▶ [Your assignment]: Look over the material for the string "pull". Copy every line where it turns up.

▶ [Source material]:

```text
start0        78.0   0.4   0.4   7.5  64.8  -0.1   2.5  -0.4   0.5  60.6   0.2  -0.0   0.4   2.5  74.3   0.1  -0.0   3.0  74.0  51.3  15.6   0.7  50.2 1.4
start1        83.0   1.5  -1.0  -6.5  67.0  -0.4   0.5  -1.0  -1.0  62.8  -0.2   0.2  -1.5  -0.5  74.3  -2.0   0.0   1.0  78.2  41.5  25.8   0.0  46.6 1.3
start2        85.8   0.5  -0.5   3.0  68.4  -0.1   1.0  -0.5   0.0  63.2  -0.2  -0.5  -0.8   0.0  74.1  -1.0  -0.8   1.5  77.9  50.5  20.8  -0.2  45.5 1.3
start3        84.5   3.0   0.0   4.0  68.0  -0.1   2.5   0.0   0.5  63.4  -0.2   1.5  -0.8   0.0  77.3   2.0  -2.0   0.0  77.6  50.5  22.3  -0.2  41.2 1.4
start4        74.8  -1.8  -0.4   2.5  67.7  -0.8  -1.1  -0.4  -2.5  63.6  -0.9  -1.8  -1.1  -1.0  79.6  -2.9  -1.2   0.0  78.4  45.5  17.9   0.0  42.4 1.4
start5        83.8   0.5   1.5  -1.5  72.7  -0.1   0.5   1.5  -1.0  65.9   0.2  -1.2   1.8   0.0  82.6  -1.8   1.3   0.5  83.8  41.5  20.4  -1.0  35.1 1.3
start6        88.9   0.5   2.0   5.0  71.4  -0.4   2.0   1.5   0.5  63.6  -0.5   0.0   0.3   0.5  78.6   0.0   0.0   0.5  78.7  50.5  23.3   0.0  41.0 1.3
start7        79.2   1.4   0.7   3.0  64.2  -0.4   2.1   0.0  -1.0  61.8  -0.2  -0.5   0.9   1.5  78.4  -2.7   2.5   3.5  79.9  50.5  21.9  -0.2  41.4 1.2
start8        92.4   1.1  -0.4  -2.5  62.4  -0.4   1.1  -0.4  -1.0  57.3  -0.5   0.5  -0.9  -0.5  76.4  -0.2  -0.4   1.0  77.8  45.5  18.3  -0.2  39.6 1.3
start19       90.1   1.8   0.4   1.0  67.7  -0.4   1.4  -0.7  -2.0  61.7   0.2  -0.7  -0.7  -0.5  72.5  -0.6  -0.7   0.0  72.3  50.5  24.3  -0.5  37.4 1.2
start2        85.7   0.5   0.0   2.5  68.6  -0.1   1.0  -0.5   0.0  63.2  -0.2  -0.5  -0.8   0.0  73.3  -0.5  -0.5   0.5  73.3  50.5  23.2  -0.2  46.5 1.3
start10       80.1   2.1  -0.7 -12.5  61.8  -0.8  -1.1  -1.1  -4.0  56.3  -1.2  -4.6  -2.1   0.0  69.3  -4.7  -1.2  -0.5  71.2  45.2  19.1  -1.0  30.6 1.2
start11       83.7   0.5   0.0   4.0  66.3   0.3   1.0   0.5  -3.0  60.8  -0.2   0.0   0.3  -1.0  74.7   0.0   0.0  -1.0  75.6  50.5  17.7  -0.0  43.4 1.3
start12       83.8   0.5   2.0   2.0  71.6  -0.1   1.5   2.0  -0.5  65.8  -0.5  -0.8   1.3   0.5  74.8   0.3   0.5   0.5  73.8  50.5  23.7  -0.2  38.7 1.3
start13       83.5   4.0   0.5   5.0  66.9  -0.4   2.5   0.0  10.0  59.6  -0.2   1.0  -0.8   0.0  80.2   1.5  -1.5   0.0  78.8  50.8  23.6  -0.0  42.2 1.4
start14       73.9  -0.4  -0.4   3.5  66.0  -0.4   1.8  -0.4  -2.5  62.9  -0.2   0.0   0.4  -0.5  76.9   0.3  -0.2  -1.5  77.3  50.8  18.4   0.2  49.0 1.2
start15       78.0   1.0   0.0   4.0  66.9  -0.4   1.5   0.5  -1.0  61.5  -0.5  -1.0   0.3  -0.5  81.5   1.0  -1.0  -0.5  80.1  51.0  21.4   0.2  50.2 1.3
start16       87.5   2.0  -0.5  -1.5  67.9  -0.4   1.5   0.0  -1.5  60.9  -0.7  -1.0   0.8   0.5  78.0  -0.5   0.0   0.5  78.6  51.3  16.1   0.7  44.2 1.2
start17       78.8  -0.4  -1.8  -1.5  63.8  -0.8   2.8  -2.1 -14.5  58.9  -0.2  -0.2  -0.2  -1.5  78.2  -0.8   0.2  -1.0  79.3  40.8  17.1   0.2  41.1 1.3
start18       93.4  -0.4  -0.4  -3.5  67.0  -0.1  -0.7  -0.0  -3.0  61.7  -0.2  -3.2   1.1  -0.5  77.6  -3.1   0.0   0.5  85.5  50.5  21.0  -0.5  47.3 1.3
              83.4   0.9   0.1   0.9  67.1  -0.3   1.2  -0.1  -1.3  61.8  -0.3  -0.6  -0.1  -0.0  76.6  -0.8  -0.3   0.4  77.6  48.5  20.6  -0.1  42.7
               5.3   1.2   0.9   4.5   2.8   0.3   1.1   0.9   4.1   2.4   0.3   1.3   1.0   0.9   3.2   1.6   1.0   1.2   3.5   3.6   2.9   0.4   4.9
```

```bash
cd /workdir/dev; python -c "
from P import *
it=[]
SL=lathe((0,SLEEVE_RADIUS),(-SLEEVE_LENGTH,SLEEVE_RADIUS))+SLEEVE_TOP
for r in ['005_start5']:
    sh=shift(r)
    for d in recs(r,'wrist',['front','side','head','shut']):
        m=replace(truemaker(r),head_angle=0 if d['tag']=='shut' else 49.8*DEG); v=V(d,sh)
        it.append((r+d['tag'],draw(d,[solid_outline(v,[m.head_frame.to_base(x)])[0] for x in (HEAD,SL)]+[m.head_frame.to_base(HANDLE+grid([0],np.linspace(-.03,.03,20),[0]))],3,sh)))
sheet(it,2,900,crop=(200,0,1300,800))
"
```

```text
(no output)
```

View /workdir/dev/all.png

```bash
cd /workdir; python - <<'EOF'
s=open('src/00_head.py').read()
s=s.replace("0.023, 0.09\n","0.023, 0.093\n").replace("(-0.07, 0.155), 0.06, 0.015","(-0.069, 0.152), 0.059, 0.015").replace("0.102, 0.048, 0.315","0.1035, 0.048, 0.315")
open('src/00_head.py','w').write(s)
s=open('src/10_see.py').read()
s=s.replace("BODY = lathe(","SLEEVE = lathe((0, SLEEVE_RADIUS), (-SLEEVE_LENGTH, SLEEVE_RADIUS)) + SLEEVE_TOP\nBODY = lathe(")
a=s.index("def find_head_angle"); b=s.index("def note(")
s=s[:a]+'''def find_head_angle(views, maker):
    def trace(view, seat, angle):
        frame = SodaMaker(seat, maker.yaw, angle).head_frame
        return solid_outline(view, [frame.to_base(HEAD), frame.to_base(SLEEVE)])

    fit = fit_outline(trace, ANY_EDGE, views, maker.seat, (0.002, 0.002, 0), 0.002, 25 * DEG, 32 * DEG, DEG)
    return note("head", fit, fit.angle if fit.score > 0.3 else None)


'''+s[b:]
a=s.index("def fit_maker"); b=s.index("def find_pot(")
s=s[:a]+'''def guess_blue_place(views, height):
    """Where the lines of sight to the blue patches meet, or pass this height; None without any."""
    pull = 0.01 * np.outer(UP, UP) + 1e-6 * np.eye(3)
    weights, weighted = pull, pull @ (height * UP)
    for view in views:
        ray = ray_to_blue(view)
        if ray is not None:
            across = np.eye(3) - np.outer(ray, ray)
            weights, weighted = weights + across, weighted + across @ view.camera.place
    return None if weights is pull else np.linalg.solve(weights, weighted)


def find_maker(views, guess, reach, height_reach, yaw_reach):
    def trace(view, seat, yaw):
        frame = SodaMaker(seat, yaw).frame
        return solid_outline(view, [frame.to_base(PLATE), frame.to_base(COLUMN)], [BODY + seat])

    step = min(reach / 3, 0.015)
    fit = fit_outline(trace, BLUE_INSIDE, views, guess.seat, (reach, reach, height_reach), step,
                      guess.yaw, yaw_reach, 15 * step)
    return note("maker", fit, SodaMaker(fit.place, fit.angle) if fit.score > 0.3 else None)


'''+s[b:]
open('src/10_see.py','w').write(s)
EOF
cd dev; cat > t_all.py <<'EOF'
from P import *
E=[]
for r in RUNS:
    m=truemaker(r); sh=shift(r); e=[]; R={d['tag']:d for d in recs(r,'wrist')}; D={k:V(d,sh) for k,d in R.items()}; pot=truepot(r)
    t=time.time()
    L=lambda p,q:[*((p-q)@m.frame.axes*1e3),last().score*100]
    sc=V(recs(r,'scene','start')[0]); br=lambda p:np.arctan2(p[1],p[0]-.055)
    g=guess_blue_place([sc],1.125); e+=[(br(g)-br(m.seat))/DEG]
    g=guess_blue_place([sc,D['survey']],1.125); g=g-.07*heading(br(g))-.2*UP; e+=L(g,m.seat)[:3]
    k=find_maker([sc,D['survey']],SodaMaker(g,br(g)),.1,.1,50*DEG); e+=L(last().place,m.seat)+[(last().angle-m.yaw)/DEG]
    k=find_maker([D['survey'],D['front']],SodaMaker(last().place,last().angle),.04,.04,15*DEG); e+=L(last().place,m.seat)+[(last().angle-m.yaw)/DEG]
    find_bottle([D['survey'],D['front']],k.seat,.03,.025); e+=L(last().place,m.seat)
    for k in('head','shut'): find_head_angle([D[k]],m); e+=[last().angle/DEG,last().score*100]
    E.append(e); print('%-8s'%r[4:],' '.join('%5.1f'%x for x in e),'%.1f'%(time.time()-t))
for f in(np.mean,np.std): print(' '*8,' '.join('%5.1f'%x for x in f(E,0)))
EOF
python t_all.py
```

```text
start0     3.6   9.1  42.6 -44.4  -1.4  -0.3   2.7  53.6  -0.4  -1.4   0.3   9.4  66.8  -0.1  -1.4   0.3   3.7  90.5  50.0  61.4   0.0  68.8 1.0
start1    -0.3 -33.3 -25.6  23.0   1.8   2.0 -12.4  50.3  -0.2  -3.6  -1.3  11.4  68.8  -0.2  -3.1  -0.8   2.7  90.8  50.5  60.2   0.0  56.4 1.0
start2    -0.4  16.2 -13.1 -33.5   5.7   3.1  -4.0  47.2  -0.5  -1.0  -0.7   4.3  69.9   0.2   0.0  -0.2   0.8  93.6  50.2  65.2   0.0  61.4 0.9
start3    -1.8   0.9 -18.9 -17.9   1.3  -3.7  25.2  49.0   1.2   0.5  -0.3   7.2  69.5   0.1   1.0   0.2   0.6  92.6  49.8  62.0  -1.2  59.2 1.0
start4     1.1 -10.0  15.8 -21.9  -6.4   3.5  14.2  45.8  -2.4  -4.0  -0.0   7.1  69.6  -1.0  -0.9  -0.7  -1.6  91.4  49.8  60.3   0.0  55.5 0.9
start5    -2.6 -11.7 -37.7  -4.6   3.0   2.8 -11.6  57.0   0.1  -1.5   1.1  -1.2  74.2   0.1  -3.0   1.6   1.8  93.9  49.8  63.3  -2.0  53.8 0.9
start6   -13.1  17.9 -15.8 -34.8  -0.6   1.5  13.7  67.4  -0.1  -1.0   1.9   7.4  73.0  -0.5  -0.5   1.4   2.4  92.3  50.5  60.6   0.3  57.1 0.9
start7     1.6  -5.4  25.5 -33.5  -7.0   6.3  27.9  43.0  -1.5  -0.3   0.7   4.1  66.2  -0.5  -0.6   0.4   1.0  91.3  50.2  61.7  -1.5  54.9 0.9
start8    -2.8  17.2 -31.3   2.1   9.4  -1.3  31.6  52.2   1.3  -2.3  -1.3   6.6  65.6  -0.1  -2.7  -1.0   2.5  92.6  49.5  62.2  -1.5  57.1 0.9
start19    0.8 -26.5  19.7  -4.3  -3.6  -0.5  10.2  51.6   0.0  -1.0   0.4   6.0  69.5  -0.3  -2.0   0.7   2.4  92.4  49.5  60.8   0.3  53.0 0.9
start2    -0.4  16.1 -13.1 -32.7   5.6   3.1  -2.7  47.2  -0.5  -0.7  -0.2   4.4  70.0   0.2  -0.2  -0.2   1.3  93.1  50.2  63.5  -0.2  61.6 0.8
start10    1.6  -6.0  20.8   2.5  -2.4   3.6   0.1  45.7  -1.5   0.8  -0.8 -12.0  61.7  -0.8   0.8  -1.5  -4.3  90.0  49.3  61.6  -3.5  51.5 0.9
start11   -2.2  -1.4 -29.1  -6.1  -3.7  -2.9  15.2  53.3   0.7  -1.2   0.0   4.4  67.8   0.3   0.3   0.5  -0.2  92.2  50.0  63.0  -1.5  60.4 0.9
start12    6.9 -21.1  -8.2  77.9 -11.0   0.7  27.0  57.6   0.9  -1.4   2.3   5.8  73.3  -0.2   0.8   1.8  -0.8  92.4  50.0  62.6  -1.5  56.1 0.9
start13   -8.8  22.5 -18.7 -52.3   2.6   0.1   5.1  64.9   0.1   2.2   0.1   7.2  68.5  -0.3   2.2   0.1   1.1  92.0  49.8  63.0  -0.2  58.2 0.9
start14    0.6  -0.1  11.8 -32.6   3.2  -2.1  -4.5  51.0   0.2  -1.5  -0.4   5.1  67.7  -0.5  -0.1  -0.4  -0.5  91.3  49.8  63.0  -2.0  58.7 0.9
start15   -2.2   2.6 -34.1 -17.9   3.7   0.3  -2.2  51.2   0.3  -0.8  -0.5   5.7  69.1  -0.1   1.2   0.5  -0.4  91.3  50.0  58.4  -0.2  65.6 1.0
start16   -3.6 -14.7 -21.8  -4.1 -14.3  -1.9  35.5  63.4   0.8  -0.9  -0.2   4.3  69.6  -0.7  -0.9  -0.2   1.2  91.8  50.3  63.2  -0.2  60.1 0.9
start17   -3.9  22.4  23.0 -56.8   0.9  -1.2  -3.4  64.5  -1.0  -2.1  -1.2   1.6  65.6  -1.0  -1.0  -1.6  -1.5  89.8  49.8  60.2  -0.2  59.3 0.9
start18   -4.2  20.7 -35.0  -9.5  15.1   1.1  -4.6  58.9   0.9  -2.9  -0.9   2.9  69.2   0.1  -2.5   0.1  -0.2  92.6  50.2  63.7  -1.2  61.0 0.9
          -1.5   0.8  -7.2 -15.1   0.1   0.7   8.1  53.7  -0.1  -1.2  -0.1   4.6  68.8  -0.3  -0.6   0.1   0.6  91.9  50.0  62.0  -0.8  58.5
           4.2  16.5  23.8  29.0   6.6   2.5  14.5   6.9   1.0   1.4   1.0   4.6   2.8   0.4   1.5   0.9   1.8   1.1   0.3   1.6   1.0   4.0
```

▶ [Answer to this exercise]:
    pull = 0.01 * np.outer(UP, UP) + 1e-6 * np.eye(3)
    weights, weighted = pull, pull @ (height * UP)
    return None if weights is pull else np.linalg.solve(weights, weighted)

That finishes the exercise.